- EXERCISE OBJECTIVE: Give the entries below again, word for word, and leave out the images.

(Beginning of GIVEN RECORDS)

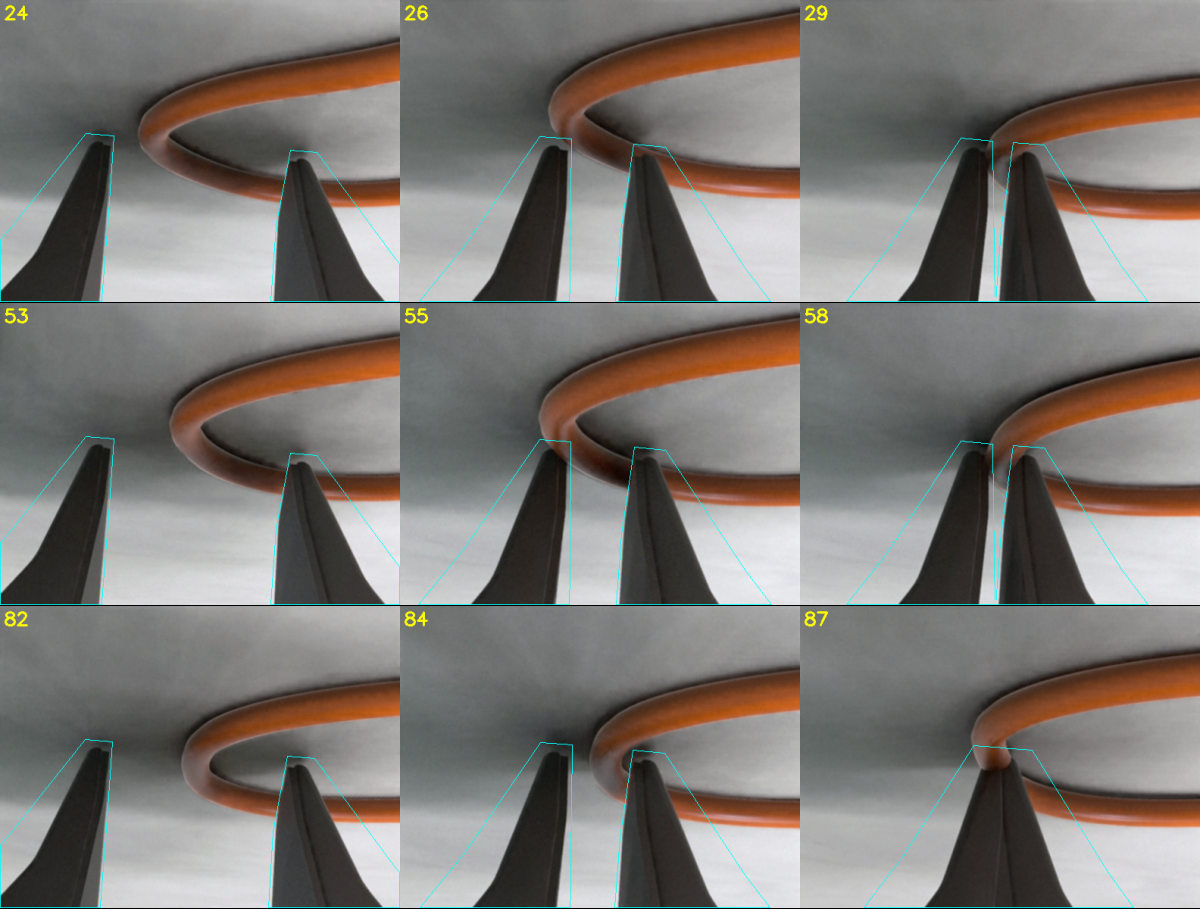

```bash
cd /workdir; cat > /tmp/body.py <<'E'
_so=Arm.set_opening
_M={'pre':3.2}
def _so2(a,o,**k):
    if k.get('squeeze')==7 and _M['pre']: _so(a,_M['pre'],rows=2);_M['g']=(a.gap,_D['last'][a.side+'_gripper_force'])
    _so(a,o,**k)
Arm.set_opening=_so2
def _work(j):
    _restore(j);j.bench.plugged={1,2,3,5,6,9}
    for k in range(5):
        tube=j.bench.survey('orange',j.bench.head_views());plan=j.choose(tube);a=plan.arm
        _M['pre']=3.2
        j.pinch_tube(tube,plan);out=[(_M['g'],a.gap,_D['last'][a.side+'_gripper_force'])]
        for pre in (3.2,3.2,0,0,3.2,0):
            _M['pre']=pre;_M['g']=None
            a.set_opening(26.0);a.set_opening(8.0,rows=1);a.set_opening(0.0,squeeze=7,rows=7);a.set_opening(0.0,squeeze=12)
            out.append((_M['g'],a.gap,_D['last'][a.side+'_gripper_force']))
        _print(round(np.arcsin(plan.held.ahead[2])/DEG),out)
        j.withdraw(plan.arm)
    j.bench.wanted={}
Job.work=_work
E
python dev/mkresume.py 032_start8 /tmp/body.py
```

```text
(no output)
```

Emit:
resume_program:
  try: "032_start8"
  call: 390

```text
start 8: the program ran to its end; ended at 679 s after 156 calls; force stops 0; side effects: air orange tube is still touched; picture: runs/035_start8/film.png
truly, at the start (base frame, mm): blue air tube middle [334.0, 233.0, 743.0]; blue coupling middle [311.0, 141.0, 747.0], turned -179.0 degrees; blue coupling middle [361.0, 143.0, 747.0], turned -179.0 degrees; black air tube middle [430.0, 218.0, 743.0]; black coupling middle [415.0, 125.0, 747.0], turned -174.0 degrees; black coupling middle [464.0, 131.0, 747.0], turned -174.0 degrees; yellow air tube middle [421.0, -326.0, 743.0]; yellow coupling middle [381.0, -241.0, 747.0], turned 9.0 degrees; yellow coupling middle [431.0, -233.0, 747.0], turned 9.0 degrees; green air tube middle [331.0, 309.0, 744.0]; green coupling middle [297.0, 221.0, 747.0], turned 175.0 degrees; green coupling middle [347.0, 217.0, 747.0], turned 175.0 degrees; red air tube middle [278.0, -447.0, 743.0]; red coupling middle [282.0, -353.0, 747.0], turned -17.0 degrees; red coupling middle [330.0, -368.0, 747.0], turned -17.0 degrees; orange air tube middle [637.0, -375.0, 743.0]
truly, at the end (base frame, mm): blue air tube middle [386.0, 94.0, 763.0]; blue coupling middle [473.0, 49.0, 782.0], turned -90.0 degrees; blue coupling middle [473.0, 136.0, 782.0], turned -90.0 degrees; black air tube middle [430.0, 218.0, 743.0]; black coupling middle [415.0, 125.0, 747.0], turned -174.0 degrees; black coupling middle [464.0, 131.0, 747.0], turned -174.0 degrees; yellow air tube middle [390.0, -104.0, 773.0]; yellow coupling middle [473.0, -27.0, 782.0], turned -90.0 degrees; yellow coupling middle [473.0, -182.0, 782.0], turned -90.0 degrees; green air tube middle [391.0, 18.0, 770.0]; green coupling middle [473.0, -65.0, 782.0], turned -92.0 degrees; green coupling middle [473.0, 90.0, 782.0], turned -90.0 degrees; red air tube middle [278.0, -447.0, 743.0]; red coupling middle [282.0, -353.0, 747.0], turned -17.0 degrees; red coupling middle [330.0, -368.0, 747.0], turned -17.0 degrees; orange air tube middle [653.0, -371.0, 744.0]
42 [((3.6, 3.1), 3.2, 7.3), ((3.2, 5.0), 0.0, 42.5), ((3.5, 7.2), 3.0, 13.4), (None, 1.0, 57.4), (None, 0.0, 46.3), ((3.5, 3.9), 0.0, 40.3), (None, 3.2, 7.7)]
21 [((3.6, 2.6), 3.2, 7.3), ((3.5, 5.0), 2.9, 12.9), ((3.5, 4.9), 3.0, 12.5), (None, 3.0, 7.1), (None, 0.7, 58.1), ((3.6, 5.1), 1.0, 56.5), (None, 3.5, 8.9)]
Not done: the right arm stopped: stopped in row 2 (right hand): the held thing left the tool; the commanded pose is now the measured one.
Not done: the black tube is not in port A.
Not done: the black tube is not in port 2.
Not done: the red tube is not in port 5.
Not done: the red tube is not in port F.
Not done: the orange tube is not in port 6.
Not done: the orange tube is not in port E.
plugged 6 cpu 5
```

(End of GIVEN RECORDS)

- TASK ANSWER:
```bash
cd /workdir; cat > /tmp/body.py <<'E'
_so=Arm.set_opening
_M={'pre':3.2}
def _so2(a,o,**k):
    if k.get('squeeze')==7 and _M['pre']: _so(a,_M['pre'],rows=2);_M['g']=(a.gap,_D['last'][a.side+'_gripper_force'])
    _so(a,o,**k)
Arm.set_opening=_so2
def _work(j):
    _restore(j);j.bench.plugged={1,2,3,5,6,9}
    for k in range(5):
        tube=j.bench.survey('orange',j.bench.head_views());plan=j.choose(tube);a=plan.arm
        _M['pre']=3.2
        j.pinch_tube(tube,plan);out=[(_M['g'],a.gap,_D['last'][a.side+'_gripper_force'])]
        for pre in (3.2,3.2,0,0,3.2,0):
            _M['pre']=pre;_M['g']=None
            a.set_opening(26.0);a.set_opening(8.0,rows=1);a.set_opening(0.0,squeeze=7,rows=7);a.set_opening(0.0,squeeze=12)
            out.append((_M['g'],a.gap,_D['last'][a.side+'_gripper_force']))
        _print(round(np.arcsin(plan.held.ahead[2])/DEG),out)
        j.withdraw(plan.arm)
    j.bench.wanted={}
Job.work=_work
E
python dev/mkresume.py 032_start8 /tmp/body.py
```

```text
(no output)
```

Emit:
resume_program:
  try: "032_start8"
  call: 390

```text
start 8: the program ran to its end; ended at 679 s after 156 calls; force stops 0; side effects: air orange tube is still touched; picture: runs/035_start8/film.png
truly, at the start (base frame, mm): blue air tube middle [334.0, 233.0, 743.0]; blue coupling middle [311.0, 141.0, 747.0], turned -179.0 degrees; blue coupling middle [361.0, 143.0, 747.0], turned -179.0 degrees; black air tube middle [430.0, 218.0, 743.0]; black coupling middle [415.0, 125.0, 747.0], turned -174.0 degrees; black coupling middle [464.0, 131.0, 747.0], turned -174.0 degrees; yellow air tube middle [421.0, -326.0, 743.0]; yellow coupling middle [381.0, -241.0, 747.0], turned 9.0 degrees; yellow coupling middle [431.0, -233.0, 747.0], turned 9.0 degrees; green air tube middle [331.0, 309.0, 744.0]; green coupling middle [297.0, 221.0, 747.0], turned 175.0 degrees; green coupling middle [347.0, 217.0, 747.0], turned 175.0 degrees; red air tube middle [278.0, -447.0, 743.0]; red coupling middle [282.0, -353.0, 747.0], turned -17.0 degrees; red coupling middle [330.0, -368.0, 747.0], turned -17.0 degrees; orange air tube middle [637.0, -375.0, 743.0]
truly, at the end (base frame, mm): blue air tube middle [386.0, 94.0, 763.0]; blue coupling middle [473.0, 49.0, 782.0], turned -90.0 degrees; blue coupling middle [473.0, 136.0, 782.0], turned -90.0 degrees; black air tube middle [430.0, 218.0, 743.0]; black coupling middle [415.0, 125.0, 747.0], turned -174.0 degrees; black coupling middle [464.0, 131.0, 747.0], turned -174.0 degrees; yellow air tube middle [390.0, -104.0, 773.0]; yellow coupling middle [473.0, -27.0, 782.0], turned -90.0 degrees; yellow coupling middle [473.0, -182.0, 782.0], turned -90.0 degrees; green air tube middle [391.0, 18.0, 770.0]; green coupling middle [473.0, -65.0, 782.0], turned -92.0 degrees; green coupling middle [473.0, 90.0, 782.0], turned -90.0 degrees; red air tube middle [278.0, -447.0, 743.0]; red coupling middle [282.0, -353.0, 747.0], turned -17.0 degrees; red coupling middle [330.0, -368.0, 747.0], turned -17.0 degrees; orange air tube middle [653.0, -371.0, 744.0]
42 [((3.6, 3.1), 3.2, 7.3), ((3.2, 5.0), 0.0, 42.5), ((3.5, 7.2), 3.0, 13.4), (None, 1.0, 57.4), (None, 0.0, 46.3), ((3.5, 3.9), 0.0, 40.3), (None, 3.2, 7.7)]
21 [((3.6, 2.6), 3.2, 7.3), ((3.5, 5.0), 2.9, 12.9), ((3.5, 4.9), 3.0, 12.5), (None, 3.0, 7.1), (None, 0.7, 58.1), ((3.6, 5.1), 1.0, 56.5), (None, 3.5, 8.9)]
Not done: the right arm stopped: stopped in row 2 (right hand): the held thing left the tool; the commanded pose is now the measured one.
Not done: the black tube is not in port A.
Not done: the black tube is not in port 2.
Not done: the red tube is not in port 5.
Not done: the red tube is not in port F.
Not done: the orange tube is not in port 6.
Not done: the orange tube is not in port E.
plugged 6 cpu 5
```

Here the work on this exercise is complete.